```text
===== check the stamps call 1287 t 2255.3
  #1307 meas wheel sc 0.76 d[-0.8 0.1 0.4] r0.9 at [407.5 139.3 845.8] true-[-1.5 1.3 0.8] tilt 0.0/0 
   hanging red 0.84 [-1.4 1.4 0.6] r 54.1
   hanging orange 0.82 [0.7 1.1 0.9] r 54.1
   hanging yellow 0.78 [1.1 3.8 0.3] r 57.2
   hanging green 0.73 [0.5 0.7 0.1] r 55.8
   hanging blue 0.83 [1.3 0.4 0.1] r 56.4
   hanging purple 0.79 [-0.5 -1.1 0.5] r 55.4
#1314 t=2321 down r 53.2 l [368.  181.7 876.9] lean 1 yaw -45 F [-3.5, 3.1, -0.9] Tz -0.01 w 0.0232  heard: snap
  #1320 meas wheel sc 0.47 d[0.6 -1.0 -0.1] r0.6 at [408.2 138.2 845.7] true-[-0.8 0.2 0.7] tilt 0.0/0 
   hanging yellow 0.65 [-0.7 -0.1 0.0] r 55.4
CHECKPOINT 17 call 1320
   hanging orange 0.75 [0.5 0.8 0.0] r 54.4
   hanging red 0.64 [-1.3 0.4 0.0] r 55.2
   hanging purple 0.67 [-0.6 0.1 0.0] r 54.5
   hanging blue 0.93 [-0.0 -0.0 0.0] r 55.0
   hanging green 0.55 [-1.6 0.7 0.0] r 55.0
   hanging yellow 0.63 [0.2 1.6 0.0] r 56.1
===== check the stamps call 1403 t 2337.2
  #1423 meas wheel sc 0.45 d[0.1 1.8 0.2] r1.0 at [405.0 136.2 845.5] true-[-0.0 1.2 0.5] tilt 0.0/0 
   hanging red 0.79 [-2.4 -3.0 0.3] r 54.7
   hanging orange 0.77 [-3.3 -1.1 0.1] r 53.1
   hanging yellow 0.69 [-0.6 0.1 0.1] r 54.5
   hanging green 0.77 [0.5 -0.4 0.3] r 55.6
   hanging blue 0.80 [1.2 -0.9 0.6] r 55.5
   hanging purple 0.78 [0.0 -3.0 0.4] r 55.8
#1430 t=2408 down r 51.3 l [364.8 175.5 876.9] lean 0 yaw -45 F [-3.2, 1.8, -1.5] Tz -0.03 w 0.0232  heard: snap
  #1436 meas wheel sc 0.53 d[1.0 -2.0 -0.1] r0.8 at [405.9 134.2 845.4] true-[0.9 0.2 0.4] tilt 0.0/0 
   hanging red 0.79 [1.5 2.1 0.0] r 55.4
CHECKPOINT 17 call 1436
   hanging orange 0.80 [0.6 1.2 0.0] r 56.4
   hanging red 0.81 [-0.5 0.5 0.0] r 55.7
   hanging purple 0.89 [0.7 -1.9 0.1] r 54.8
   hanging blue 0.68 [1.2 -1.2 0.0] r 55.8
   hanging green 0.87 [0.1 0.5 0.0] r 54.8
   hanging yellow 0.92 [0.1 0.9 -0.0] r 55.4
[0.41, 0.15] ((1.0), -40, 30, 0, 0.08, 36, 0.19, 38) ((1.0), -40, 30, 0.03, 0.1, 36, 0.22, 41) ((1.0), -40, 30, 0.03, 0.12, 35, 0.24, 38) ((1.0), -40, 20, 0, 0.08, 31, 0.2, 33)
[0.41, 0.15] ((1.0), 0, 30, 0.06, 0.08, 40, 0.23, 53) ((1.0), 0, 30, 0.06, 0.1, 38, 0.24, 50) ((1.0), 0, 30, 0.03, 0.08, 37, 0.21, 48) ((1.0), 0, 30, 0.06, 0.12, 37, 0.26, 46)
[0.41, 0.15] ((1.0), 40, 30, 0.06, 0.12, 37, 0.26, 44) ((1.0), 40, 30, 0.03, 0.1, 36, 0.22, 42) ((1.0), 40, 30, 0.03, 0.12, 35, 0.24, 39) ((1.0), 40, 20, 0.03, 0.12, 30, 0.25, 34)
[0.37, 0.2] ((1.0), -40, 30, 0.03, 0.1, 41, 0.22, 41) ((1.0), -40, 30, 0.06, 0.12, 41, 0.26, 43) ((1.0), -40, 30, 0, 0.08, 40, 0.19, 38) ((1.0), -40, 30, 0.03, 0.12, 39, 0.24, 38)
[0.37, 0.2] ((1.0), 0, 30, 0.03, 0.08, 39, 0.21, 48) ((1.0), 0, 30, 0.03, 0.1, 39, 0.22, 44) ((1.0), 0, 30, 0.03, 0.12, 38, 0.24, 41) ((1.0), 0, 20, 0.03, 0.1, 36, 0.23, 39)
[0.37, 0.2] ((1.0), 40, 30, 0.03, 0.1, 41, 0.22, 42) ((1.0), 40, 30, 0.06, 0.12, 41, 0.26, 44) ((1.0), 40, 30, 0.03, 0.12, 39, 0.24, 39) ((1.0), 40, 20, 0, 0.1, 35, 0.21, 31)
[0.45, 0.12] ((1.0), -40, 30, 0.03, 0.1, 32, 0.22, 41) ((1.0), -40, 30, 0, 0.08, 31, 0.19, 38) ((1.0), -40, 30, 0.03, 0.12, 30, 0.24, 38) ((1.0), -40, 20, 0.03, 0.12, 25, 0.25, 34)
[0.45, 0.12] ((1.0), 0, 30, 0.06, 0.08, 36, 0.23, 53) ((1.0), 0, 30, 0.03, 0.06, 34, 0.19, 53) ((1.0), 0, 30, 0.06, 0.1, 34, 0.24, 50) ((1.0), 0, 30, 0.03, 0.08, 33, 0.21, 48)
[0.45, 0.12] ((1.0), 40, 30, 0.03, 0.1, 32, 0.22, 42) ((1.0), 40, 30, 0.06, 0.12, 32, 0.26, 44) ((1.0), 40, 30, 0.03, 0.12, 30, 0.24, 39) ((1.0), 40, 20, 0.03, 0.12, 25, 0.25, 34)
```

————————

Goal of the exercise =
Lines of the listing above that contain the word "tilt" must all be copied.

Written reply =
  #1307 meas wheel sc 0.76 d[-0.8 0.1 0.4] r0.9 at [407.5 139.3 845.8] true-[-1.5 1.3 0.8] tilt 0.0/0 
  #1320 meas wheel sc 0.47 d[0.6 -1.0 -0.1] r0.6 at [408.2 138.2 845.7] true-[-0.8 0.2 0.7] tilt 0.0/0 
  #1423 meas wheel sc 0.45 d[0.1 1.8 0.2] r1.0 at [405.0 136.2 845.5] true-[-0.0 1.2 0.5] tilt 0.0/0 
  #1436 meas wheel sc 0.53 d[1.0 -2.0 -0.1] r0.8 at [405.9 134.2 845.4] true-[0.9 0.2 0.4] tilt 0.0/0 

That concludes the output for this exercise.